Вдруг он решительно поднялся и снял куртку, под которой оказалась только рубашка с короткими рукавами.
— Зря ты это делаешь, Жо! Заболеешь.
— Ну и что?
Без куртки ему не стало прохладнее, пожалуй, даже более жарко. Но липкий пот теперь не скоплялся под мышками и на груди, и Тимар испытывал чуть ли не наслаждение от сильного жжения кожи.
— Дай мне бутылку!
— Ты уже много пил.
— Еще раз повторяю: дай бутылку!
Он упорствовал, хотя знал, что негр, несмотря на внешнее безразличие, прислушивался, осуждая обоих: и его, и се. Из духа противоречия Тимар пил много и жадно. Потом улегся на скамью, положив под голову свернутую в комок куртку.
— Послушай, Жо, солнце печет и…
Он не ответил. Его клонило ко сну. Он был разбит, готов околеть здесь, если это неизбежно, но неспособен ни на малейшее усилие, даже чтобы оставаться в сидячем положении.
На один, два или три часа Тимар погрузился в странную дремоту. Он спал с открытым ртом и подсознательно чувствовал, что тело его стало обособленным мирком, в котором совершались таинственные изменения.
Может быть, он превратился в дерево или в гору.
Два или три раза Тимар открывал глаза и видел Адель, пытавшуюся заслонить его от солнца.
Вдруг ощущение надвигающейся опасности, грохот, как при крушении, сбросили его со скамьи. Тимар поднялся растерянный, с блуждающим взглядом и сжатыми кулаками.
— Что еще от меня надо?
Лодка резко накренилась, мимо нее с бешеной скоростью неслась вода. Словно в бреду Тимар увидел, как негр вылезал за борт. Тимар подумал, что его преследуют, заманили в ловушку. Бросившись на чернокожего, он нанес ему сильный удар в лицо и столкнул в воду.
— Вот тебе, получай! Мы еще посмотрим, кто кого!
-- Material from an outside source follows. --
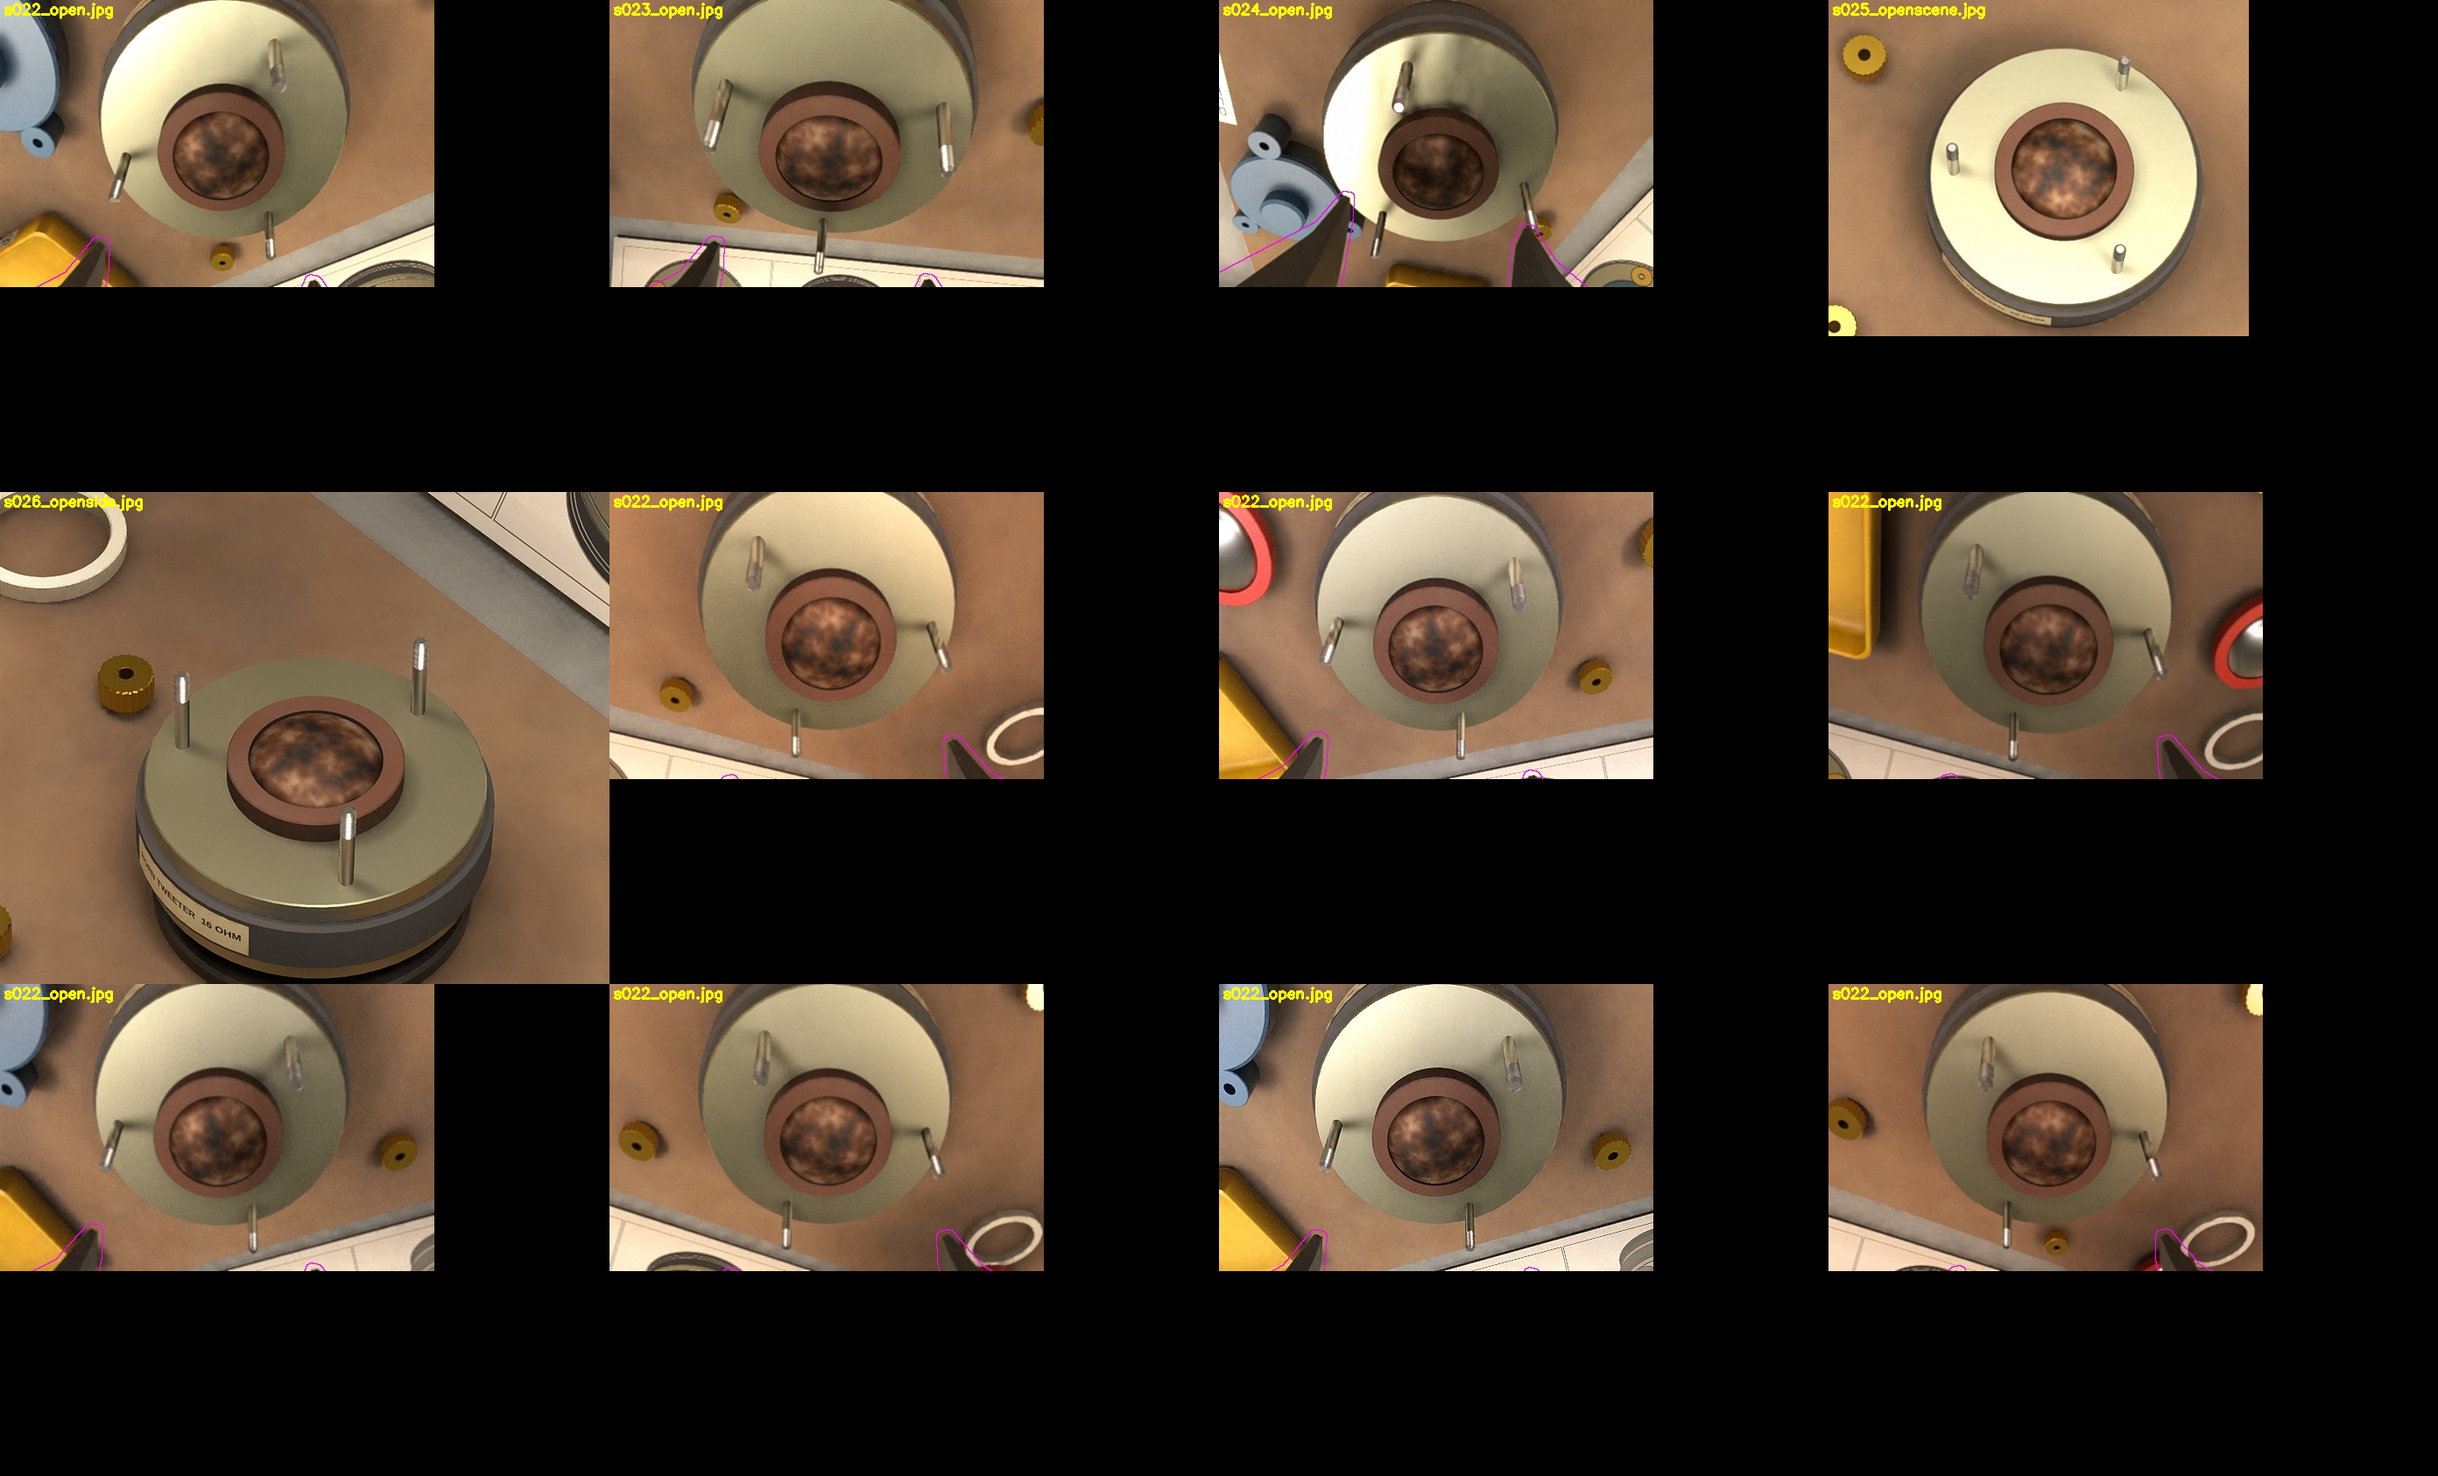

Глубина здесь была не более полуметра. Лодка налетела на речной порог. Негр с трудом поднимался из воды, а Тимар искал ружье, которое заметил еще утром.
— Какая подлость! Ну, мы еще посмотрим.
Но в этот миг, споткнувшись, может быть о скамью, а может, о ружье, которое искал, Тимар пошатнулся.
Падая, в какое-то краткое мгновение успел увидеть Адель. В ее глазах были страх и отчаяние. Голова Тимара ударилась о что-то твердое.
— Подлость! — еще раз повторил он.
Затем все завертелось, задвигалось, окружающие предметы взлетели к небу, а с высоты опустилась тьма.
К Тимару иногда возвращались проблески сознания.
Один раз, открыв глаза, он увидел, что сидит на дне лодки, поддерживаемый негром, в то время как Адель с трудом натягивает на него полотняную куртку.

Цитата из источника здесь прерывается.